Site de Léonce BOURLIAGUET

 

          A Ostie

          18 de mars.

 

       Mons. de Montaigne m'emmena au marché des poissons qui est dans une rue longue, étroite, toute pendillante de draps et de nippes aux fenêtres, et où de larges dalles de marbre blanc, couchées devant les boutiques, servent d'étal peut-être depuis l'Antiquité: de sorte que le sang éparpillé sur ce marbre en réseaux roses, rouges, noirs et violets, fait sembler les espadons, les dorades, les anguilles marines encore couchés sur les filets qui les ont pris.
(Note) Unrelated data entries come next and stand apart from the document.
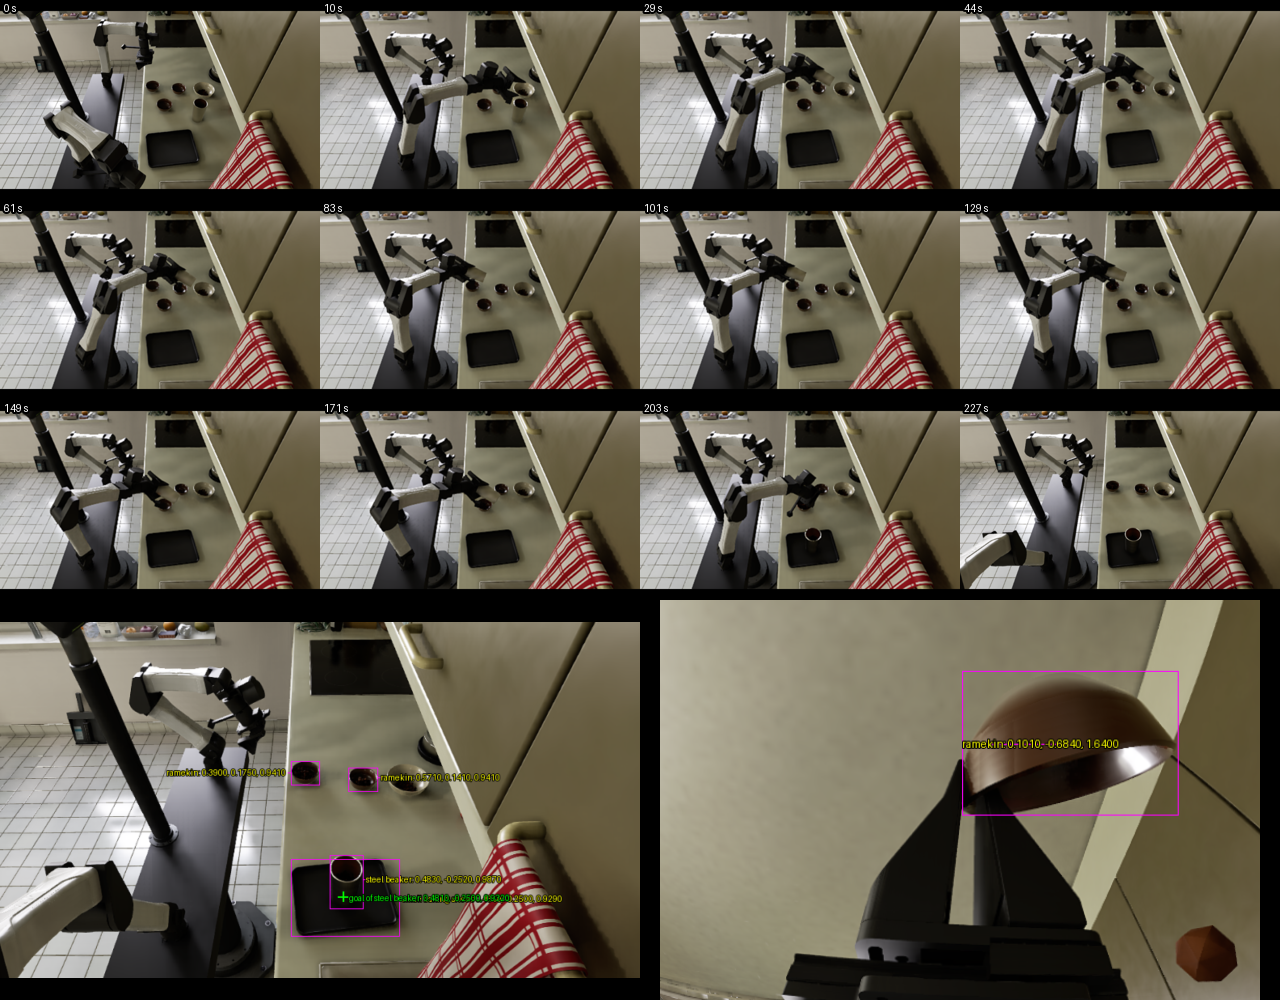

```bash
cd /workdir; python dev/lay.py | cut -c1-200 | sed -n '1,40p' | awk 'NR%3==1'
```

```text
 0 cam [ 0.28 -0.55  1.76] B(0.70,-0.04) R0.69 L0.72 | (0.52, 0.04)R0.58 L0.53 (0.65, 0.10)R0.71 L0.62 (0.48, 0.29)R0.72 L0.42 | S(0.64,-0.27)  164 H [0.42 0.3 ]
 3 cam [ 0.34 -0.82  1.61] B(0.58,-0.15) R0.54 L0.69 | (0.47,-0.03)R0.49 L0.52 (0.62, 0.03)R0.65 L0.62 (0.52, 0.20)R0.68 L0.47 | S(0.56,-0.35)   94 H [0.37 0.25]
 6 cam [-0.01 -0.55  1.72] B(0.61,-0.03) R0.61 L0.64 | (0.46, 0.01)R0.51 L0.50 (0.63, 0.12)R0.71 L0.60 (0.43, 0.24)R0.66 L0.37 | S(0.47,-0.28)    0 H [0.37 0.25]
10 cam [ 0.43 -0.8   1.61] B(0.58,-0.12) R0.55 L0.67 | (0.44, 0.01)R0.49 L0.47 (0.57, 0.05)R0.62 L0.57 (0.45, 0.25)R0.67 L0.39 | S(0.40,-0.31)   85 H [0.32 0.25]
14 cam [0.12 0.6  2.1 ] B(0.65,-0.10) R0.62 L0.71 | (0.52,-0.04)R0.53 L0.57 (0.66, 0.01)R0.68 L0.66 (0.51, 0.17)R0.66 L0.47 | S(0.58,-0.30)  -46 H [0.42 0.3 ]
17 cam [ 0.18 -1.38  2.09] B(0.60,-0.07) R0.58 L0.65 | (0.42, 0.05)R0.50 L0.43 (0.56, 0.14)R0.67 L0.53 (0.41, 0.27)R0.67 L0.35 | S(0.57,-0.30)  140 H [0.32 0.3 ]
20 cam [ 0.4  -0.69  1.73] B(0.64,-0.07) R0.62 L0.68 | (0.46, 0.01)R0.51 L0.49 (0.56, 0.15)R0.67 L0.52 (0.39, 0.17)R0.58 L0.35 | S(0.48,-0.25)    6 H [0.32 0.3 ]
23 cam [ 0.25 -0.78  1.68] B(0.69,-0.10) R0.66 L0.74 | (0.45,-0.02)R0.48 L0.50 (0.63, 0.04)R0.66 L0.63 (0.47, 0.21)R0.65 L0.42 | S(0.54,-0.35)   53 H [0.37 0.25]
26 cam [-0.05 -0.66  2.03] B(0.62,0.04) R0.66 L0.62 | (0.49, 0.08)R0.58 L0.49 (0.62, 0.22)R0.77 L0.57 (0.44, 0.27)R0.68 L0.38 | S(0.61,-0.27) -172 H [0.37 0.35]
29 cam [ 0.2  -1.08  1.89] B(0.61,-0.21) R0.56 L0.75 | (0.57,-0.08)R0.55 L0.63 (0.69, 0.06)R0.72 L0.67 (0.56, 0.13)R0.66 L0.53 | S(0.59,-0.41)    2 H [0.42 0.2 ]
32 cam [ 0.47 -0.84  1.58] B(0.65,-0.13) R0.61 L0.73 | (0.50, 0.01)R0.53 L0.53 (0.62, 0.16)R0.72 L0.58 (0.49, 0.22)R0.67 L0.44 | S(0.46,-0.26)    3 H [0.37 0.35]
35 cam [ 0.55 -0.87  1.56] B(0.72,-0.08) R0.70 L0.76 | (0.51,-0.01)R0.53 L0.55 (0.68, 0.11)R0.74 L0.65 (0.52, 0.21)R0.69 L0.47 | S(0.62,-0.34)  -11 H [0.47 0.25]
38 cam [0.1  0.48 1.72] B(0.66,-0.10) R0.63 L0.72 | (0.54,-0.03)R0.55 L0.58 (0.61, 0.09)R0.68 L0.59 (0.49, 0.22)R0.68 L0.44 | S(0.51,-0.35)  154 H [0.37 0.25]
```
La fraîchume vous pince au nez; on glisse sur les pavés usés, où l'on se loge le bout du soulier dans des mâchoires de gros poissons jetées aux chiens. -"Ces antres de l'écaille datent de Rome, me dit Mons. de Montaigne, et Caton, les trente as de sa provision quotidienne en poche, est peut-être venu ici acheter une petite sardine pour son dîner." Il s'intéressa longuement aux soles, truites, barbeaux, dorades et brochets, les comparant à ce qui se vend à Bordeaux, et aussi pour le prix: il en était très bien informé. Ce n'est pas la première fois que je rencontre qu'avec son air de ne pas regarder aux choses du ménage, il ne les perd pourtant pas de vue; et Madame de la Chassaigne a certainement dû faire la même remarque: ce sont les papillotes de sa philosophie. Cet homme inépuisable et surprenant ès choses savantes, pratiques et enfantines mystérieusement mêlées en sa noix cervicale, me fit observer que les marchands de chair d'eau, ici comme en France, arrachaient la tête à la baudroie, afin que les femmes gravides n'en fussent pas imprimées; ajoutant que c'était malheureusement, à ce qui se voit dans les quatre pas, une sage mesure prise toujours trop tard. Autour de nous bruissait le caquet des marchandes, qui est de l'italien ronflant et verdoyant. J'y appris de fort beaux jurons, dont certains paraissent chantés: Dieu lui-même en doit sourire.